Практически каждую ситуацию, к которой он оказывался причастен, Тимур стремился перевернуть, довести до абсурда, но это, как ни странно, вовсе не мешало ему достигать вполне успешных практических результатов. В феврале 1999 года мы организовали с ним фестиваль петербургского декаданса, в котором наряду с такими известными личностями, как Владик Монро, Андрей Бартенев, Наталья Пивоварова и Вова Веселкин, принимали участия совершенно деклассированные бомжи, которых мы с Тимуром нашли на улице, и я тогда предложила привлечь для охраны нашего мероприятия членов петербургского отделения НБП. Тимур с радостью подхватил эту идею. Особенно его вдохновило то, что вокруг всего зала по периметру будут стоять молодые люди, облаченные в живописные черные наряды с портупеями. На предварительном инструктаже он сразу же дал им указание ни в коем случае не пускать в зал журналистов. Подобное же предупреждение было специально внесено и во все приглашения: «Представители средств массовой информации в зал не допускаются!» Кроме того, за билеты была назначена совершено заоблачная по тем временам сумма, хотя мы и понимали, что в зале будут присутствовать люди главным образом по приглашениям. В итоге фестиваль вызвал к себе просто ажиотажный интерес, в том числе и со стороны прессы: мест на всех не хватило, люди толпились даже в проходах, несмотря на то что на улице был тридцатиградусный мороз и до зала «Зоопарка», где проходил фестиваль, было не так легко добраться. Правда, члены НБП восприняли указание Тимура насчет журналистов слишком буквально, и некоторых из них потом пришлось чуть ли не вытаскивать из сугробов.

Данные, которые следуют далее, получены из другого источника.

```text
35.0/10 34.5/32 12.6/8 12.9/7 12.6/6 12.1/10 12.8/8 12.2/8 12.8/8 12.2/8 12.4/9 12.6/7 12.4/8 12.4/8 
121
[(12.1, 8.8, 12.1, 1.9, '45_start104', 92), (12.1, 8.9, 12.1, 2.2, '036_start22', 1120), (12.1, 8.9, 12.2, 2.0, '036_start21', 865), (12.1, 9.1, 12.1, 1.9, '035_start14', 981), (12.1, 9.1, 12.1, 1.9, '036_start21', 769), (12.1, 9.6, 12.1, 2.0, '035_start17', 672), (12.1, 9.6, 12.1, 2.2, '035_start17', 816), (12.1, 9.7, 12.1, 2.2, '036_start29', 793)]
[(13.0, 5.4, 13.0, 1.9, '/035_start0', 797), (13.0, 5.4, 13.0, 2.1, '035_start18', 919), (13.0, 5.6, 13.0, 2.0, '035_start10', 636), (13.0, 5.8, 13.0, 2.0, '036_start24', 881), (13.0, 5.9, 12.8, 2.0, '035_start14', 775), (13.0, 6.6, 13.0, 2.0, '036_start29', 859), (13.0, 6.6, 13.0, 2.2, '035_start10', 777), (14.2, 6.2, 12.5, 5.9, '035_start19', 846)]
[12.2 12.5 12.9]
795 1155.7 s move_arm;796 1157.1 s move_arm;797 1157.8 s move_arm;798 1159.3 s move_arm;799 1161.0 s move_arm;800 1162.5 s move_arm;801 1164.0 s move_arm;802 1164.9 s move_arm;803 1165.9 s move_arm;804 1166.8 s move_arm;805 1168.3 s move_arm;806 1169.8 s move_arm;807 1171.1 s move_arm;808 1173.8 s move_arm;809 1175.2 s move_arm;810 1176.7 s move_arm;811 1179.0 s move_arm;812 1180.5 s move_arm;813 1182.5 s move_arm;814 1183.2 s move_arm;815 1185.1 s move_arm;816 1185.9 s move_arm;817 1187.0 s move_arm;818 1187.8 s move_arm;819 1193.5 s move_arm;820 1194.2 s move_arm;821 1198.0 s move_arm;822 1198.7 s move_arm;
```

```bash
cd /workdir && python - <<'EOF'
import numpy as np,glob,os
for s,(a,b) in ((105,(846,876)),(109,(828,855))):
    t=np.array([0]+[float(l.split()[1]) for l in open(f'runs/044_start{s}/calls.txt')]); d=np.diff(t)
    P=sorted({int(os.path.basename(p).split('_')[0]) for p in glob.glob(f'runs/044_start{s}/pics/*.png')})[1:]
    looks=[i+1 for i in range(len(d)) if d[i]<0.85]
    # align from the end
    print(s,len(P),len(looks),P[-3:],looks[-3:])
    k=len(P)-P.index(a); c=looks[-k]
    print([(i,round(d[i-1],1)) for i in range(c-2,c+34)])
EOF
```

Так был ли Тимур великим художником? Некоторые считают, что он недостаточно хорошо рисовал. Но, по-моему, в данном случае это совершенно не важно. Стоило тебе оказаться рядом с Тимуром, как ты сразу же погружался в особый мир, который совсем не обязательно был связан именно с живописью. Когда мы прогуливались с ним по Невскому, он сразу же начинал подкидывать мне всякие идеи. В частности, предлагал написать повесть, сюжет которой сводился примерно к следующему. На Московский вокзал прибывает целая толпа молодых провинциалов, которые никогда до этого в Петербурге не были. И вот идут они по направлению к Адмиралтейству, и по мере продвижения вперед их группа лишается то одного, то нескольких человек. У кинотеатра «Художественный» один юноша засмотрелся на яркие афиши и заслушался грохочущей из динамиков музыкой, да так и остался стоять столбом, а остальные не заметили и прошли дальше. У Катькиного садика пожилой благообразный человек с вкрадчивыми манерами заманивает еще парочку обещаниями развлечений и, естественно, «бабок». На канале Грибоедова к ним пристает отмороженный наркоман и предлагает курнуть травы, а то и попробовать кое-чего покрепче. И так постепенно по мере приближения к Адмиралтейству их становится все меньше и меньше, так что до конца Невского доходит только один юноша, самый стойкий. Но и там, в Александровском саду, как только он садится на скамеечку отдохнуть, к нему подходят курсанты и шепотом говорят, что знают отличный способ заработать, совершенно безопасный и ничего общего с криминалом не имеющий – при этом они указывают ему на фланирующего неподалеку старика («бабушку») с характерной внешностью и крашеной шевелюрой, стреляющего глазками то вправо, то влево… Таков был замысел Тимура. И пусть этот замысел так и остался не воплощенным на бумаге – сама прогулка по Невскому тоже была своеобразным произведением искусства. И ее можно пересказывать совсем как повесть или роман.